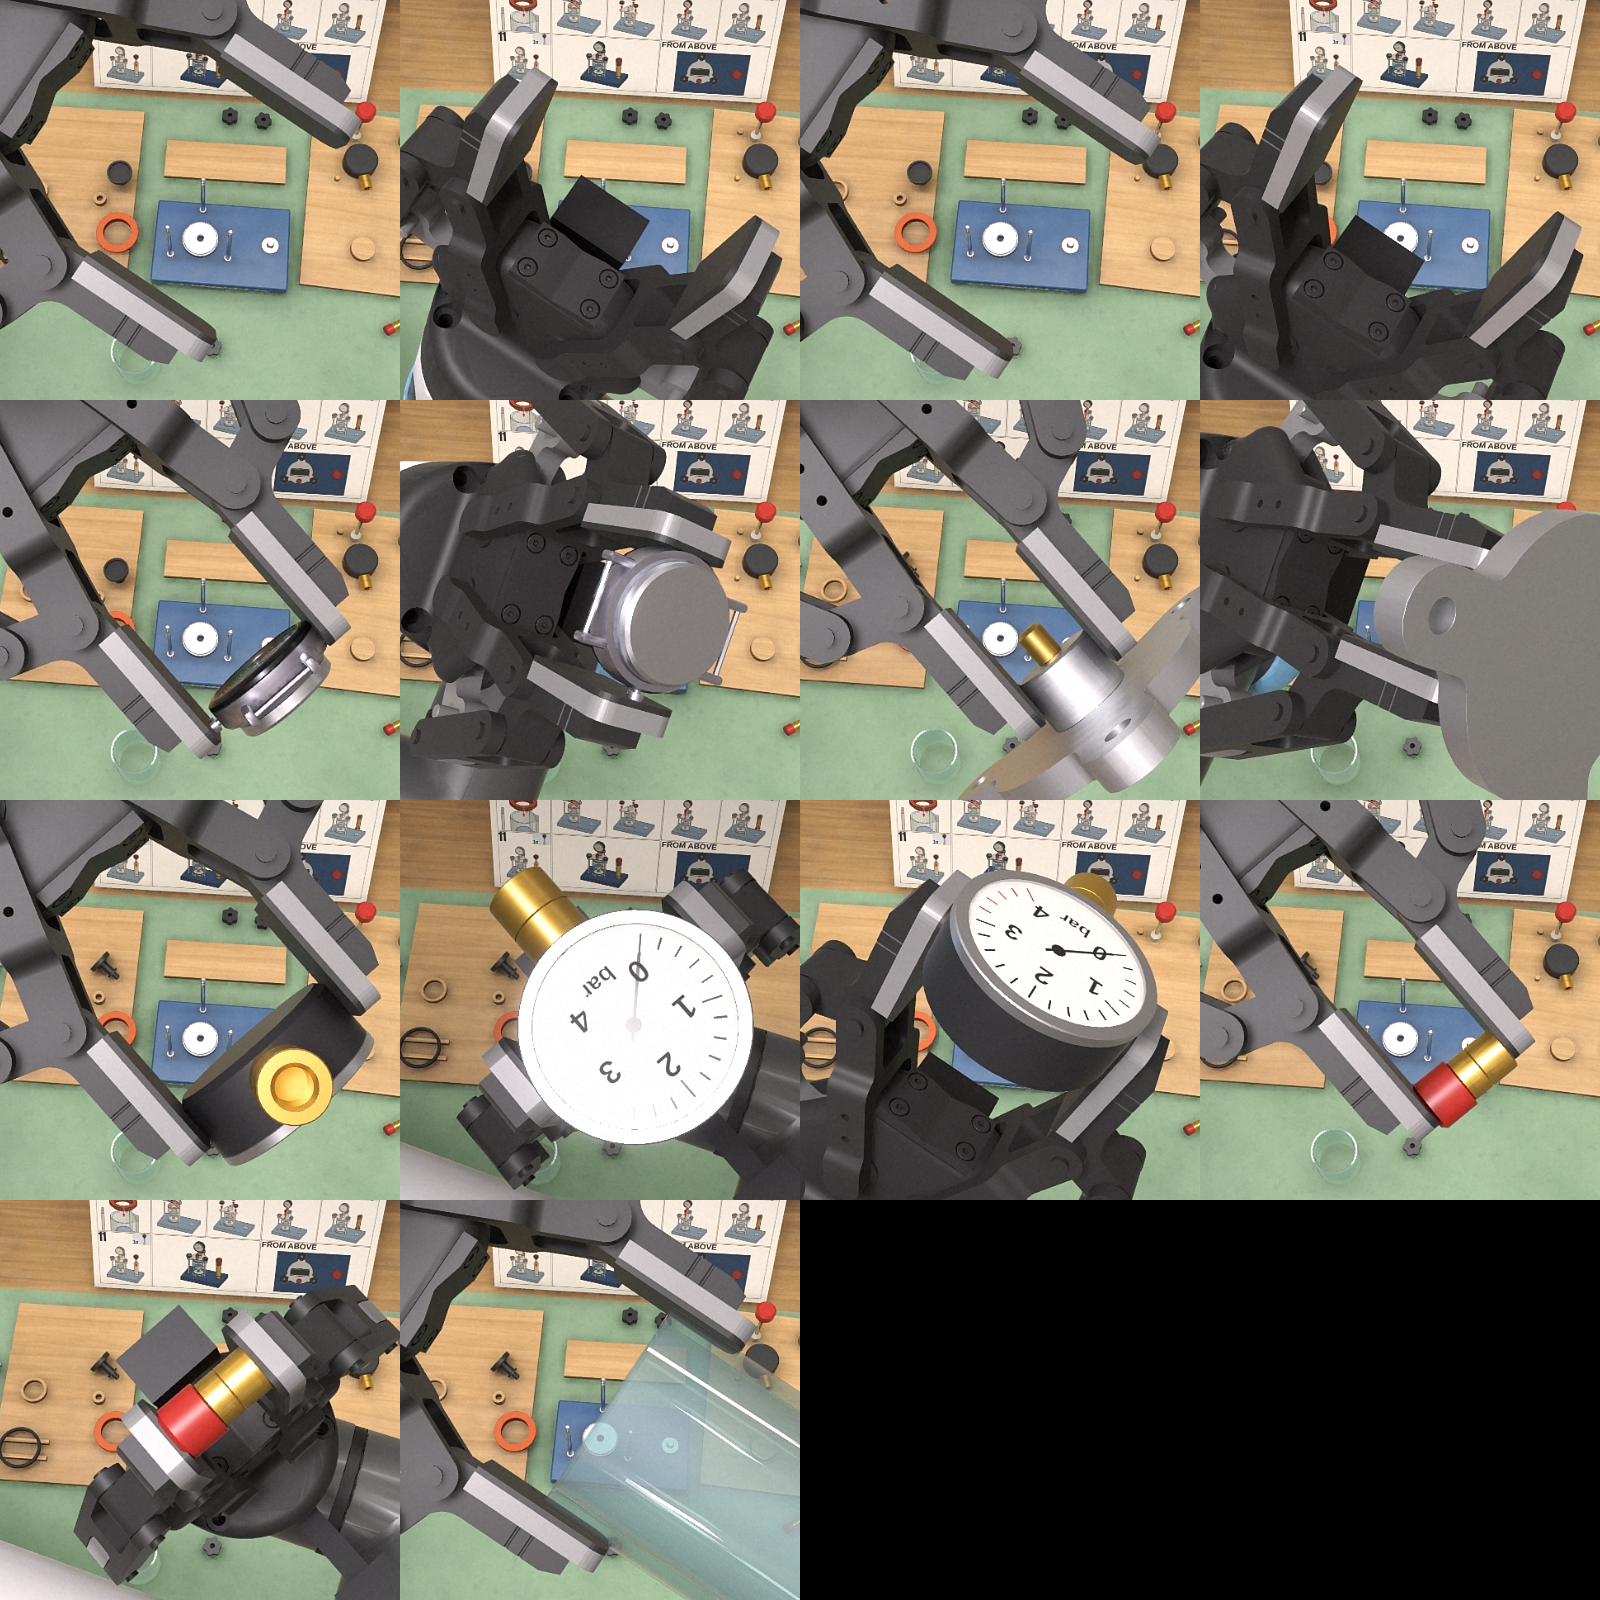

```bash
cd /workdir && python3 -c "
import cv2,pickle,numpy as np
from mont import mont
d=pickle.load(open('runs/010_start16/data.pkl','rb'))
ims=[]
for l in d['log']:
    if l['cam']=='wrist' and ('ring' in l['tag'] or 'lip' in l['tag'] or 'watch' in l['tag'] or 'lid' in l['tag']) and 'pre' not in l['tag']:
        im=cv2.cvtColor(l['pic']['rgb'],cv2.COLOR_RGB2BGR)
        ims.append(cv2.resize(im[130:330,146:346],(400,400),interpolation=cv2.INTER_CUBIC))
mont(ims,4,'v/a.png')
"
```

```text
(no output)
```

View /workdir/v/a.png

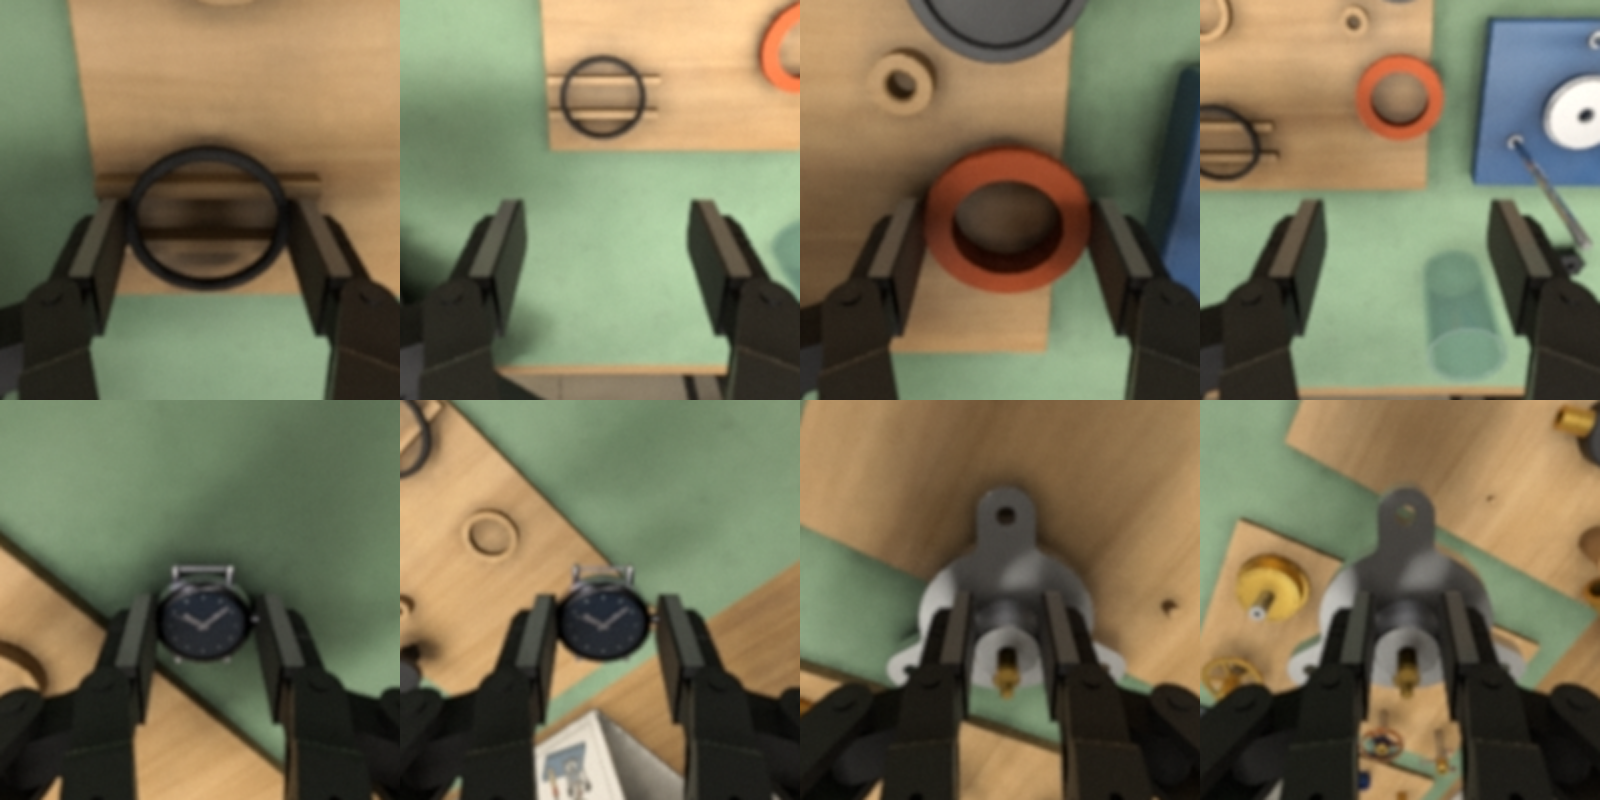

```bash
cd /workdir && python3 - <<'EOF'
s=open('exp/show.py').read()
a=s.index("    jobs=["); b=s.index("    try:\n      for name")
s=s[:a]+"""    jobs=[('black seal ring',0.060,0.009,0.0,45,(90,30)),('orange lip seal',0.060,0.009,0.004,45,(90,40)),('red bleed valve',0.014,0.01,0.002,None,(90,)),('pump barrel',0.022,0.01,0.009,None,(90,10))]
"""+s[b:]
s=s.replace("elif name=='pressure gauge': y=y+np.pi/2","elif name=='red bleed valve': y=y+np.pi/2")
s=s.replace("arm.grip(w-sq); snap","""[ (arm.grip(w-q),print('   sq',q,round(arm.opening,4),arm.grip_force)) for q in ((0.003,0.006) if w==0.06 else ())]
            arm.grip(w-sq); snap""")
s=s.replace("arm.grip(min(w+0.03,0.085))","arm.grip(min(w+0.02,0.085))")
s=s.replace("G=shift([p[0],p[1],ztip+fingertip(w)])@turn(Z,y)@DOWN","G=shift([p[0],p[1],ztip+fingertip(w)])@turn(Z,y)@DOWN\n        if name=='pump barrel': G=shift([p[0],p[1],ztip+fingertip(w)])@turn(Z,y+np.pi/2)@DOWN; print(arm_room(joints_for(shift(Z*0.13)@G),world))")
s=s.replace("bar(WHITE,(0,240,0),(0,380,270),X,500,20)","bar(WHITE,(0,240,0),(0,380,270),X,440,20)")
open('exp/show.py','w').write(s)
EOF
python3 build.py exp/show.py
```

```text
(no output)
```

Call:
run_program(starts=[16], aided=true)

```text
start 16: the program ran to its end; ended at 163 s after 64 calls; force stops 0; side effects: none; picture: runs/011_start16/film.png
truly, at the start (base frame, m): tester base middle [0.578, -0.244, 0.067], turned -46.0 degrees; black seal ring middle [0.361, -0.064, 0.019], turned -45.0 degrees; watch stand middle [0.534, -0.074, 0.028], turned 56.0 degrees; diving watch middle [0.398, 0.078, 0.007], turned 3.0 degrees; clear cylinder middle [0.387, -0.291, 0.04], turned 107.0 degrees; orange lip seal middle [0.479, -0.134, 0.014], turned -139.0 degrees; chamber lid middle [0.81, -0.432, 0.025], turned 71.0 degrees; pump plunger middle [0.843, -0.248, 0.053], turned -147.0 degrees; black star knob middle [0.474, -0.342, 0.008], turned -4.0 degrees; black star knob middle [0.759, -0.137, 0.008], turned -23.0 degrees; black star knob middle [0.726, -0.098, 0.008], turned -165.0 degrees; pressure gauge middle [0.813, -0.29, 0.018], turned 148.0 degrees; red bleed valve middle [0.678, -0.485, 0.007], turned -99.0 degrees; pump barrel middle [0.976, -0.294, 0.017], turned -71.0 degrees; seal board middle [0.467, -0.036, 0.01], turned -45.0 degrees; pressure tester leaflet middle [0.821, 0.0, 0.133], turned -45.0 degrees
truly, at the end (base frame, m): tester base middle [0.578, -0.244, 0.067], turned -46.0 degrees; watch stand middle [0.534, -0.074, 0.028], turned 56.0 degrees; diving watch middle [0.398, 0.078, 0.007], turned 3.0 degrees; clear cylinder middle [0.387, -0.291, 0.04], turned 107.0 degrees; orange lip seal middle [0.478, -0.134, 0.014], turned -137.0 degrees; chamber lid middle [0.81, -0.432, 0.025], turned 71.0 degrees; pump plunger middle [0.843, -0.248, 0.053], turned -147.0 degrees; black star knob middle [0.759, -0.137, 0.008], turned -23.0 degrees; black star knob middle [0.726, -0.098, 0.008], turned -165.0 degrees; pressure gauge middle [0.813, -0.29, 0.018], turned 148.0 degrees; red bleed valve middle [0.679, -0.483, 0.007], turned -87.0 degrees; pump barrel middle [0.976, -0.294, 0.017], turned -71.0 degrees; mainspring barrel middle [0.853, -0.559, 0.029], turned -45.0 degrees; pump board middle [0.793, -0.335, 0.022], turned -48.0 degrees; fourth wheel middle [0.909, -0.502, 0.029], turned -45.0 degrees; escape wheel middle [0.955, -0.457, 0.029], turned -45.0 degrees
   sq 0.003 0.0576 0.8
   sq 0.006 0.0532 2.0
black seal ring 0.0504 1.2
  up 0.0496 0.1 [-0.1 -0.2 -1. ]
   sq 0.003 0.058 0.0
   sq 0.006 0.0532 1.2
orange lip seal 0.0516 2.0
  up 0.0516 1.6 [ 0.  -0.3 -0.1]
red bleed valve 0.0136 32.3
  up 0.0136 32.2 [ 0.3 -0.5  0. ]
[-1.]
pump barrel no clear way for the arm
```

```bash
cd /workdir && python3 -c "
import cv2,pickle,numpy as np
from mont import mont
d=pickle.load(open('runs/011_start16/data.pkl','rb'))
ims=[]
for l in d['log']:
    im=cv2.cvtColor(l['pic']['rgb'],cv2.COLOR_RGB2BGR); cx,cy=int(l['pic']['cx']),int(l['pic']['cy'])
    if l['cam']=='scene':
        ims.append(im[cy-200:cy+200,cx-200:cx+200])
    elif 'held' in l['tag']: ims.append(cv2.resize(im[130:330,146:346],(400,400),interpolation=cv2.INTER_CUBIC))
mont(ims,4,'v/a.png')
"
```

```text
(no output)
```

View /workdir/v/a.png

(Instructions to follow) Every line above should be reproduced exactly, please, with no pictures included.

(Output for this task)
```bash
cd /workdir && python3 -c "
import cv2,pickle,numpy as np
from mont import mont
d=pickle.load(open('runs/010_start16/data.pkl','rb'))
ims=[]
for l in d['log']:
    if l['cam']=='wrist' and ('ring' in l['tag'] or 'lip' in l['tag'] or 'watch' in l['tag'] or 'lid' in l['tag']) and 'pre' not in l['tag']:
        im=cv2.cvtColor(l['pic']['rgb'],cv2.COLOR_RGB2BGR)
        ims.append(cv2.resize(im[130:330,146:346],(400,400),interpolation=cv2.INTER_CUBIC))
mont(ims,4,'v/a.png')
"
```

```text
(no output)
```

View /workdir/v/a.png


```bash
cd /workdir && python3 - <<'EOF'
s=open('exp/show.py').read()
a=s.index("    jobs=["); b=s.index("    try:\n      for name")
s=s[:a]+"""    jobs=[('black seal ring',0.060,0.009,0.0,45,(90,30)),('orange lip seal',0.060,0.009,0.004,45,(90,40)),('red bleed valve',0.014,0.01,0.002,None,(90,)),('pump barrel',0.022,0.01,0.009,None,(90,10))]
"""+s[b:]
s=s.replace("elif name=='pressure gauge': y=y+np.pi/2","elif name=='red bleed valve': y=y+np.pi/2")
s=s.replace("arm.grip(w-sq); snap","""[ (arm.grip(w-q),print('   sq',q,round(arm.opening,4),arm.grip_force)) for q in ((0.003,0.006) if w==0.06 else ())]
            arm.grip(w-sq); snap""")
s=s.replace("arm.grip(min(w+0.03,0.085))","arm.grip(min(w+0.02,0.085))")
s=s.replace("G=shift([p[0],p[1],ztip+fingertip(w)])@turn(Z,y)@DOWN","G=shift([p[0],p[1],ztip+fingertip(w)])@turn(Z,y)@DOWN\n        if name=='pump barrel': G=shift([p[0],p[1],ztip+fingertip(w)])@turn(Z,y+np.pi/2)@DOWN; print(arm_room(joints_for(shift(Z*0.13)@G),world))")
s=s.replace("bar(WHITE,(0,240,0),(0,380,270),X,500,20)","bar(WHITE,(0,240,0),(0,380,270),X,440,20)")
open('exp/show.py','w').write(s)
EOF
python3 build.py exp/show.py
```

```text
(no output)
```

Call:
run_program(starts=[16], aided=true)

```text
start 16: the program ran to its end; ended at 163 s after 64 calls; force stops 0; side effects: none; picture: runs/011_start16/film.png
truly, at the start (base frame, m): tester base middle [0.578, -0.244, 0.067], turned -46.0 degrees; black seal ring middle [0.361, -0.064, 0.019], turned -45.0 degrees; watch stand middle [0.534, -0.074, 0.028], turned 56.0 degrees; diving watch middle [0.398, 0.078, 0.007], turned 3.0 degrees; clear cylinder middle [0.387, -0.291, 0.04], turned 107.0 degrees; orange lip seal middle [0.479, -0.134, 0.014], turned -139.0 degrees; chamber lid middle [0.81, -0.432, 0.025], turned 71.0 degrees; pump plunger middle [0.843, -0.248, 0.053], turned -147.0 degrees; black star knob middle [0.474, -0.342, 0.008], turned -4.0 degrees; black star knob middle [0.759, -0.137, 0.008], turned -23.0 degrees; black star knob middle [0.726, -0.098, 0.008], turned -165.0 degrees; pressure gauge middle [0.813, -0.29, 0.018], turned 148.0 degrees; red bleed valve middle [0.678, -0.485, 0.007], turned -99.0 degrees; pump barrel middle [0.976, -0.294, 0.017], turned -71.0 degrees; seal board middle [0.467, -0.036, 0.01], turned -45.0 degrees; pressure tester leaflet middle [0.821, 0.0, 0.133], turned -45.0 degrees
truly, at the end (base frame, m): tester base middle [0.578, -0.244, 0.067], turned -46.0 degrees; watch stand middle [0.534, -0.074, 0.028], turned 56.0 degrees; diving watch middle [0.398, 0.078, 0.007], turned 3.0 degrees; clear cylinder middle [0.387, -0.291, 0.04], turned 107.0 degrees; orange lip seal middle [0.478, -0.134, 0.014], turned -137.0 degrees; chamber lid middle [0.81, -0.432, 0.025], turned 71.0 degrees; pump plunger middle [0.843, -0.248, 0.053], turned -147.0 degrees; black star knob middle [0.759, -0.137, 0.008], turned -23.0 degrees; black star knob middle [0.726, -0.098, 0.008], turned -165.0 degrees; pressure gauge middle [0.813, -0.29, 0.018], turned 148.0 degrees; red bleed valve middle [0.679, -0.483, 0.007], turned -87.0 degrees; pump barrel middle [0.976, -0.294, 0.017], turned -71.0 degrees; mainspring barrel middle [0.853, -0.559, 0.029], turned -45.0 degrees; pump board middle [0.793, -0.335, 0.022], turned -48.0 degrees; fourth wheel middle [0.909, -0.502, 0.029], turned -45.0 degrees; escape wheel middle [0.955, -0.457, 0.029], turned -45.0 degrees
   sq 0.003 0.0576 0.8
   sq 0.006 0.0532 2.0
black seal ring 0.0504 1.2
  up 0.0496 0.1 [-0.1 -0.2 -1. ]
   sq 0.003 0.058 0.0
   sq 0.006 0.0532 1.2
orange lip seal 0.0516 2.0
  up 0.0516 1.6 [ 0.  -0.3 -0.1]
red bleed valve 0.0136 32.3
  up 0.0136 32.2 [ 0.3 -0.5  0. ]
[-1.]
pump barrel no clear way for the arm
```

```bash
cd /workdir && python3 -c "
import cv2,pickle,numpy as np
from mont import mont
d=pickle.load(open('runs/011_start16/data.pkl','rb'))
ims=[]
for l in d['log']:
    im=cv2.cvtColor(l['pic']['rgb'],cv2.COLOR_RGB2BGR); cx,cy=int(l['pic']['cx']),int(l['pic']['cy'])
    if l['cam']=='scene':
        ims.append(im[cy-200:cy+200,cx-200:cx+200])
    elif 'held' in l['tag']: ims.append(cv2.resize(im[130:330,146:346],(400,400),interpolation=cv2.INTER_CUBIC))
mont(ims,4,'v/a.png')
"
```

```text
(no output)
```

View /workdir/v/a.png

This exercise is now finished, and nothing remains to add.